I got a question in my coding challenge.

A complete binary tree is a binary tree where every node except the leaf node has two child nodes and the last level of the tree for an edge-height h has 2^h leaf-nodes.

Your task is simple, given the post-order traversal for a complete binary tree, print its in-order traversal.
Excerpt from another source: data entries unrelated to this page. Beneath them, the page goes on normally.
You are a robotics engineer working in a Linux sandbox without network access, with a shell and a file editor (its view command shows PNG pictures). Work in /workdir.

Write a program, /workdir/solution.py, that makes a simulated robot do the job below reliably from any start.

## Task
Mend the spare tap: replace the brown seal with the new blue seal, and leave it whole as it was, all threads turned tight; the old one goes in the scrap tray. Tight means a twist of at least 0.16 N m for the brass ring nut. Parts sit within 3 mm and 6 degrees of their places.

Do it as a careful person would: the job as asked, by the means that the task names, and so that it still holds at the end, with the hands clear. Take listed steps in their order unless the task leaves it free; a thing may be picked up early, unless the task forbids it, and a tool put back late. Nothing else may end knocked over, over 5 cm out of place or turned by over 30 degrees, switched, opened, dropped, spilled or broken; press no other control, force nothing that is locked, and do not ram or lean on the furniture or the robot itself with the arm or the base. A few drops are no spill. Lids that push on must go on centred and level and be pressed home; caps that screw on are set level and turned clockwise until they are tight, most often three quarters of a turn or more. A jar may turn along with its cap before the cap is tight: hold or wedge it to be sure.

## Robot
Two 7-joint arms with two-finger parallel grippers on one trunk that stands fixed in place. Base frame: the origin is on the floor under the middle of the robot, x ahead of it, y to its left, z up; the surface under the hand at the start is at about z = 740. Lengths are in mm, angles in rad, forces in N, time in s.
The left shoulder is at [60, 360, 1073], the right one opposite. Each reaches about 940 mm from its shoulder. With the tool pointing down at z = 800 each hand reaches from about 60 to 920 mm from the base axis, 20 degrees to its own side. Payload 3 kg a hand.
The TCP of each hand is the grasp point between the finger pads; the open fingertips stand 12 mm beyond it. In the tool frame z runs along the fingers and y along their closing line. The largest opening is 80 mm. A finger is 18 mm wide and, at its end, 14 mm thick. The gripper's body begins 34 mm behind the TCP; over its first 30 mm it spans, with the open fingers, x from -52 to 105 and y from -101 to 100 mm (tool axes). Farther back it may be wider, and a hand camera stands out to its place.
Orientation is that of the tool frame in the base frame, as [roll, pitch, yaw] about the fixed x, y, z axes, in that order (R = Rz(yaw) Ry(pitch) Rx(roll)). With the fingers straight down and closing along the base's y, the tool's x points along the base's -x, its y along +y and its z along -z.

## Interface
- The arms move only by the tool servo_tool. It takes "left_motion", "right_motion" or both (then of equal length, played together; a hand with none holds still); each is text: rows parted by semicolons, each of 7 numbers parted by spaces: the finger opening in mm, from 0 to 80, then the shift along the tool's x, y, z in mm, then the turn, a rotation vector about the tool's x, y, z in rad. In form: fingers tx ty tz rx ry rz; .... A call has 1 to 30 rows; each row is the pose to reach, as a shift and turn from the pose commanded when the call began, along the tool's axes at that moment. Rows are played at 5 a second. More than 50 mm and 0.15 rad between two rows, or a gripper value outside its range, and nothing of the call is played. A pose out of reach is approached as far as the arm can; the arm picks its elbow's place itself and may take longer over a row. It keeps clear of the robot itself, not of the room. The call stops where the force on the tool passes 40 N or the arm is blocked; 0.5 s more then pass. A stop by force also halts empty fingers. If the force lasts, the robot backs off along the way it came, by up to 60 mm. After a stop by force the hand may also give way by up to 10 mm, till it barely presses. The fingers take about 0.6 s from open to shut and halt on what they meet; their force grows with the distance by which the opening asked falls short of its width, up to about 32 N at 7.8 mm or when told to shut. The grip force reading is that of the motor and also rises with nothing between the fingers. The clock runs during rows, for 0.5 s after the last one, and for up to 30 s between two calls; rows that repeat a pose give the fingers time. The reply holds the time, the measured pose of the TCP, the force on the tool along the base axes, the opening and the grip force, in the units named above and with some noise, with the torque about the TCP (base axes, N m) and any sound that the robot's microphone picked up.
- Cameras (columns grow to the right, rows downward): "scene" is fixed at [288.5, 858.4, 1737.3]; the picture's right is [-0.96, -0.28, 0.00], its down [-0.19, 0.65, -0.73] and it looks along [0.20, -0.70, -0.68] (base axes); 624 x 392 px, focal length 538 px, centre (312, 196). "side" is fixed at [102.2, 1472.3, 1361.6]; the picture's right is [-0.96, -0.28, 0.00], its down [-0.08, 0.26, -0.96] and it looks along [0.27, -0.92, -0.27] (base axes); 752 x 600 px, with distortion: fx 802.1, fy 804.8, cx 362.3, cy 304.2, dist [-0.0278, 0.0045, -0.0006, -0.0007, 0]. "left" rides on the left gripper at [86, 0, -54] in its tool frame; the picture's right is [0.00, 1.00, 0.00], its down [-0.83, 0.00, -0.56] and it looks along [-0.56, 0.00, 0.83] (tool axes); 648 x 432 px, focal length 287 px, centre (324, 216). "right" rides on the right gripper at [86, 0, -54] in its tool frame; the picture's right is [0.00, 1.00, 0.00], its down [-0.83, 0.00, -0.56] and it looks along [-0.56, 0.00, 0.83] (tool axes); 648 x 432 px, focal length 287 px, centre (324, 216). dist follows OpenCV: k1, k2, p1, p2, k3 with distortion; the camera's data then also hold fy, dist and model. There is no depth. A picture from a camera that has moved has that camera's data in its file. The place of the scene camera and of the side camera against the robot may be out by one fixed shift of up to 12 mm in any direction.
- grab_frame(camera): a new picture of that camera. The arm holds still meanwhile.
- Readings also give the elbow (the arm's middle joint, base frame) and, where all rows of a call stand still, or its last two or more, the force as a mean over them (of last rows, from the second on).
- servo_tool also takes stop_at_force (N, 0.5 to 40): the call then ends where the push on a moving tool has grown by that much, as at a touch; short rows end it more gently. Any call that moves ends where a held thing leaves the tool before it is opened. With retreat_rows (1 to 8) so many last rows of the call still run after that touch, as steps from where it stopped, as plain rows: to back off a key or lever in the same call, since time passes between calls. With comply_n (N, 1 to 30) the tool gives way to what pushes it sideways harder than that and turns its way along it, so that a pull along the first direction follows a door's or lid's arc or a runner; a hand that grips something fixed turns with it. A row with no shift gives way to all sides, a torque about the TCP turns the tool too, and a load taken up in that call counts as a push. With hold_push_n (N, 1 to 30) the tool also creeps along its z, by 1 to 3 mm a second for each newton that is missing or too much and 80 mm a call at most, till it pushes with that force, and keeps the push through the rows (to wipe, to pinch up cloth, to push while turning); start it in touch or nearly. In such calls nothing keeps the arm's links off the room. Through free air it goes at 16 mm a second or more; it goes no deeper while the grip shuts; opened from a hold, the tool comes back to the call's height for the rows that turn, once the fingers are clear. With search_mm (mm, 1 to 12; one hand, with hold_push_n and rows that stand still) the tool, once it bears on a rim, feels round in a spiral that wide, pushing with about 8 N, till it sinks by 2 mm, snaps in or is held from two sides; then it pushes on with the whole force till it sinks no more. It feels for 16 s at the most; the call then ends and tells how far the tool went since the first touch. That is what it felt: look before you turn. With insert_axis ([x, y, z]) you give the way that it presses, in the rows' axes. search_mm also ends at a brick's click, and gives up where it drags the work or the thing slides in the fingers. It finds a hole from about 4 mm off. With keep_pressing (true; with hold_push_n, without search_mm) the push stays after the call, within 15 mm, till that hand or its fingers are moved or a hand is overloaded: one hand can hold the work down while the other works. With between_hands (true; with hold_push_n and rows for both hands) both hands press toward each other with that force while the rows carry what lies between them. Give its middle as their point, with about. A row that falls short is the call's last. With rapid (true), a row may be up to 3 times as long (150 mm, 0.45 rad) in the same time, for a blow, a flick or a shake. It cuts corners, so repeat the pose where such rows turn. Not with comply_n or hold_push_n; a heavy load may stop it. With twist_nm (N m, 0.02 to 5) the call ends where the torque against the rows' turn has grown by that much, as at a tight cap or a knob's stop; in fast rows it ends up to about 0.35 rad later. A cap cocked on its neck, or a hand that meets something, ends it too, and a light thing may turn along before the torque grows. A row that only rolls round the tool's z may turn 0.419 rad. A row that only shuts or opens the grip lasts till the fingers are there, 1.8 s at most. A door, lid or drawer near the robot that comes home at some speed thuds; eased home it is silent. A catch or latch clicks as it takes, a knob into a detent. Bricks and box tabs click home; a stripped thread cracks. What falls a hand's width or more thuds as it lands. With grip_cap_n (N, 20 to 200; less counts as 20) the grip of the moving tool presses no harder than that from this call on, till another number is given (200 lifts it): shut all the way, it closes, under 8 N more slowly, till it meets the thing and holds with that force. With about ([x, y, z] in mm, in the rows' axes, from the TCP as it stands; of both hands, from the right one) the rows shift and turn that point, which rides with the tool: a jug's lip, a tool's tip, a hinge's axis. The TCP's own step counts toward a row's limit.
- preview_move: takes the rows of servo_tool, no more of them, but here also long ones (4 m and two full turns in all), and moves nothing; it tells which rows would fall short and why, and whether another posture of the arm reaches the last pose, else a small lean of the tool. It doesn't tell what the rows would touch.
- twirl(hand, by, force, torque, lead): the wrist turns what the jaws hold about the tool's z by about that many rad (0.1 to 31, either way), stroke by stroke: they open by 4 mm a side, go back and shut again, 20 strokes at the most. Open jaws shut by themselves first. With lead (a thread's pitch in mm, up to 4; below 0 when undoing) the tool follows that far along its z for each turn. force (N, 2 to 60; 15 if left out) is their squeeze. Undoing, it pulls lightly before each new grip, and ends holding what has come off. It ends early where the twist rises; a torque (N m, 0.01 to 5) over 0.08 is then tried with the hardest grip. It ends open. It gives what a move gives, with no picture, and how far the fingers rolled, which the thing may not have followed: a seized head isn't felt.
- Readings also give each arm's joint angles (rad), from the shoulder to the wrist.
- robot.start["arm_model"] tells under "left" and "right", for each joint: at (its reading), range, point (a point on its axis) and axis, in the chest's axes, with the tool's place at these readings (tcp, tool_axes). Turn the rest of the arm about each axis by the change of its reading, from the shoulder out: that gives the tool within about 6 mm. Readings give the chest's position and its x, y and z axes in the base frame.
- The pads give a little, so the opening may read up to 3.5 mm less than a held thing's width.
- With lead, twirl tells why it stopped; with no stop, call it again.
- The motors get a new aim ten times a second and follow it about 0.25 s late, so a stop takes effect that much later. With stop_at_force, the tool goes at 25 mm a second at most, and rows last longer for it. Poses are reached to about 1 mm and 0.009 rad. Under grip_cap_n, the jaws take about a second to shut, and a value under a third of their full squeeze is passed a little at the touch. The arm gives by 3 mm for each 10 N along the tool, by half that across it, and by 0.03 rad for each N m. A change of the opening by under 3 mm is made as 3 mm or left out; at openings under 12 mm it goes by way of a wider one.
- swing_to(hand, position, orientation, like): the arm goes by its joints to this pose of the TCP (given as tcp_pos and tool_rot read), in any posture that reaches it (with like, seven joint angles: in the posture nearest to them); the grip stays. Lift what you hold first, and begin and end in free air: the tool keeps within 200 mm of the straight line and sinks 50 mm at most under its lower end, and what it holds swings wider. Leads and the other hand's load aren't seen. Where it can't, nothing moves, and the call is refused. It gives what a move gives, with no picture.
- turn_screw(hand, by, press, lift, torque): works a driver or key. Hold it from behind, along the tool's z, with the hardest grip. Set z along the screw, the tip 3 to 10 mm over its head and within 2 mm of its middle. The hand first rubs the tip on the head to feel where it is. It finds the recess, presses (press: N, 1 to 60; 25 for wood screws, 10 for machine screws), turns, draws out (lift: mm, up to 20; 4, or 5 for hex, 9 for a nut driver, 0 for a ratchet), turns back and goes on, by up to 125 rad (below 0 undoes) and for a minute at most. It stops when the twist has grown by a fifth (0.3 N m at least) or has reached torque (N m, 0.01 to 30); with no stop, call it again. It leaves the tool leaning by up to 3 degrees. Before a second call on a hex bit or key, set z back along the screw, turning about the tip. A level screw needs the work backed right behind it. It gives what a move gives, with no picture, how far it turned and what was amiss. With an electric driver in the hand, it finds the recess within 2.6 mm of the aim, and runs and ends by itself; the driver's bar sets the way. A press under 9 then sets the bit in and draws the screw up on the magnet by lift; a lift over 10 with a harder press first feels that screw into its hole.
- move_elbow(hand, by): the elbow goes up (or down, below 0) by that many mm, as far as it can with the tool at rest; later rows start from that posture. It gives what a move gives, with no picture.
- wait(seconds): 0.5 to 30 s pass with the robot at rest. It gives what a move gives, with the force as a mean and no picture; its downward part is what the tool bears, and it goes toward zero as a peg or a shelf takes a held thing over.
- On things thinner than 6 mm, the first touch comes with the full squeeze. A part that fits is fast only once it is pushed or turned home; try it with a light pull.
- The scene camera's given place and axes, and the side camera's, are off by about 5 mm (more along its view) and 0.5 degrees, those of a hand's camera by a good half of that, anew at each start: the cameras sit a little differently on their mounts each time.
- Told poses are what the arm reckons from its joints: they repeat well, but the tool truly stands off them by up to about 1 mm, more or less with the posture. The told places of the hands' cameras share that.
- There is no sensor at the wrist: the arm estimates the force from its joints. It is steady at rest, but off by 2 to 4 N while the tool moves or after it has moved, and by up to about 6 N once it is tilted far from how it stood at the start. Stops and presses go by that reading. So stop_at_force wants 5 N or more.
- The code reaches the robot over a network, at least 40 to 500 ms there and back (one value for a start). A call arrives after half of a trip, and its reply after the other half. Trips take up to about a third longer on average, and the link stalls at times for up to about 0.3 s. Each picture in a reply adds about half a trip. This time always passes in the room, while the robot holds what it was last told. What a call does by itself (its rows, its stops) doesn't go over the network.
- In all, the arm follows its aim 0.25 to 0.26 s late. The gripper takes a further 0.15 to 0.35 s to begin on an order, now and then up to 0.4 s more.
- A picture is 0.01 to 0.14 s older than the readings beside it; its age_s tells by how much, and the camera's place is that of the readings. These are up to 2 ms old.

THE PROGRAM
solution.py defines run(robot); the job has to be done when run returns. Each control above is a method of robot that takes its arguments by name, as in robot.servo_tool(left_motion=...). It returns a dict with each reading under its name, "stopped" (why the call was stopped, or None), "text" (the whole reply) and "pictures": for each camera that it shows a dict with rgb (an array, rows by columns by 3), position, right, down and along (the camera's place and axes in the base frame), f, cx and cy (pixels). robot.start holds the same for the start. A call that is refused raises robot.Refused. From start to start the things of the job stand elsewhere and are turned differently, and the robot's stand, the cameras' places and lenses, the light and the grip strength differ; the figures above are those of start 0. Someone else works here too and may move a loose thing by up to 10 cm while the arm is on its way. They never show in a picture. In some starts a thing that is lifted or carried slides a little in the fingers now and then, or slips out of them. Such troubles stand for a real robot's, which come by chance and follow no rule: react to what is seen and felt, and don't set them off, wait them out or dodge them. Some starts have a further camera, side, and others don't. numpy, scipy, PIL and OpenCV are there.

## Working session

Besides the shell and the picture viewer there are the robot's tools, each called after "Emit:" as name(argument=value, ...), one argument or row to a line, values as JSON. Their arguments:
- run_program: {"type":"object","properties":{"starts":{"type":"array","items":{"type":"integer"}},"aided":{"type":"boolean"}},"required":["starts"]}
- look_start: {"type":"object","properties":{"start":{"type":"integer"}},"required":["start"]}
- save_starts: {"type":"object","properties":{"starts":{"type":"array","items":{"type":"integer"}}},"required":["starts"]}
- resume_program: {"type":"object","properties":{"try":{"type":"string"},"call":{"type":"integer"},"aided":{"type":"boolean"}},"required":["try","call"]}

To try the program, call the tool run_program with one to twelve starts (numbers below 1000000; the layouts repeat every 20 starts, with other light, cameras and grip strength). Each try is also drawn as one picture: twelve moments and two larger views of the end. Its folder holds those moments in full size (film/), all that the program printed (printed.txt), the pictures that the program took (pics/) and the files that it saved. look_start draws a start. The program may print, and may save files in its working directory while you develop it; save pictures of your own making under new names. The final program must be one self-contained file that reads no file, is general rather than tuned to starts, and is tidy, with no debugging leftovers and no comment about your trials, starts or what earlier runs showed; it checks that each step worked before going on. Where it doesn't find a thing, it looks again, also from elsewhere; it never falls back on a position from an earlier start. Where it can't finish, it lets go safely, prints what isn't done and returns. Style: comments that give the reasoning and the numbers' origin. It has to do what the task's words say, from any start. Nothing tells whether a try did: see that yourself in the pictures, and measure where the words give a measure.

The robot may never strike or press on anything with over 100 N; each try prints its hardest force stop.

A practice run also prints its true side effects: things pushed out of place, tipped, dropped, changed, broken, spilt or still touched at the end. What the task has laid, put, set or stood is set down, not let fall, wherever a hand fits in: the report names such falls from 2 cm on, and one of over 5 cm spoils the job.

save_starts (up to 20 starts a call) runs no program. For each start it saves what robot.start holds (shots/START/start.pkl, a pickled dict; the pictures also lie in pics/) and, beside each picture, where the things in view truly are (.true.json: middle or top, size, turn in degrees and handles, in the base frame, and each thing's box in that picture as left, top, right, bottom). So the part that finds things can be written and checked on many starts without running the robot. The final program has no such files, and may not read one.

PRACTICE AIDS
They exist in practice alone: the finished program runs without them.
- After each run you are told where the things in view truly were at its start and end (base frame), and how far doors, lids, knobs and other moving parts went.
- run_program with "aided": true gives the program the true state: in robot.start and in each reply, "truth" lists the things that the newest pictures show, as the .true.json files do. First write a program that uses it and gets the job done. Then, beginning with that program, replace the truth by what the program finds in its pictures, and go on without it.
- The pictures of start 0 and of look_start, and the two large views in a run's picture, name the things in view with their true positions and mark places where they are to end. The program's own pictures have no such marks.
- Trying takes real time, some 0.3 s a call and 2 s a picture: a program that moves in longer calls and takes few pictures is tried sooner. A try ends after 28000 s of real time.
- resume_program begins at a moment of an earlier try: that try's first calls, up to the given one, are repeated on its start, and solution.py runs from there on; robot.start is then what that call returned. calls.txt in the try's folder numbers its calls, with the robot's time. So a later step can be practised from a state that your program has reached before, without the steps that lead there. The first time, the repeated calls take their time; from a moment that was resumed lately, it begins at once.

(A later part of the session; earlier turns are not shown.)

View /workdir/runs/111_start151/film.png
The elements in the binary tree are of type character ie each node stores one character value.


Format of input / output

Input Format:

Only one string input denoting the postorder traversal.

Constraints:

1 <= input.length <= 1000

Output Format:

output one string that denotes the inorder traversal of the binary tree


Sample

Sample Input 0:

BCA

Sample Output 0:

BAC

You can do it dynamically, with recursion.


Mechanism

  • Split a tree to 3 parts: left , right , root .
  • Re-join them in order: left , root , right .
  • Split recursively, till the length of subtree is one.

Code - in Java

PostToInOrder.java

public class PostToInOrder {
    public static String convert(String post) {
        checkPerfect(post); // check whether tree is perfect,

        return convertInner(post);
    }

    private static String convertInner(String post) {
        int len = post.length();
        if (len == 1) return post; // base case,

        String left = post.substring(0, len >> 1); // left of post,
        String right = post.substring(len >> 1, len - 1); // right of post,
        char root = post.charAt(len - 1); // root of post,

        return convertInner(left) + root + convertInner(right);
    }

    private static void checkPerfect(String tree) {
        if (!isPerfect(tree)) throw new IllegalArgumentException("input is not perfect tree, size: " + tree.length());
    }

    private static boolean isPerfect(String tree) {
        int len = tree.length();
        if (len < 1) return false;

        while (len != 0) {
            if ((len & 1) == 0) return false;
            len >>= 1;
        }

        return true;
    }
}

PostToInOrderTest.java:
(Unit test, via TestNG )

import org.testng.Assert;
import org.testng.annotations.Test;

public class PostToInOrderTest {
    @Test
    public void test() {
        Assert.assertEquals(PostToInOrder.convert("BCA"), "BAC");
        Assert.assertEquals(PostToInOrder.convert("02146538A9CEDB7"), "0123456789ABCDE");

        Assert.assertEquals(PostToInOrder.convert("A"), "A"); // single element,
    }

    @Test(expectedExceptions = IllegalArgumentException.class)
    public void test_invalid_empty() {
        PostToInOrder.convert("");
    }

    @Test(expectedExceptions = IllegalArgumentException.class)
    public void test_invalid_notPerfect() {
        PostToInOrder.convert("AB");
    }
}

BTW:

  • The tree described in question is a perfect binary tree .
    It's a sub type of complete binary tree.
    A complete tree is not necessary perfect, its last level could lack of some leaves.
    eg AB is a complete tree, but not perfect tree.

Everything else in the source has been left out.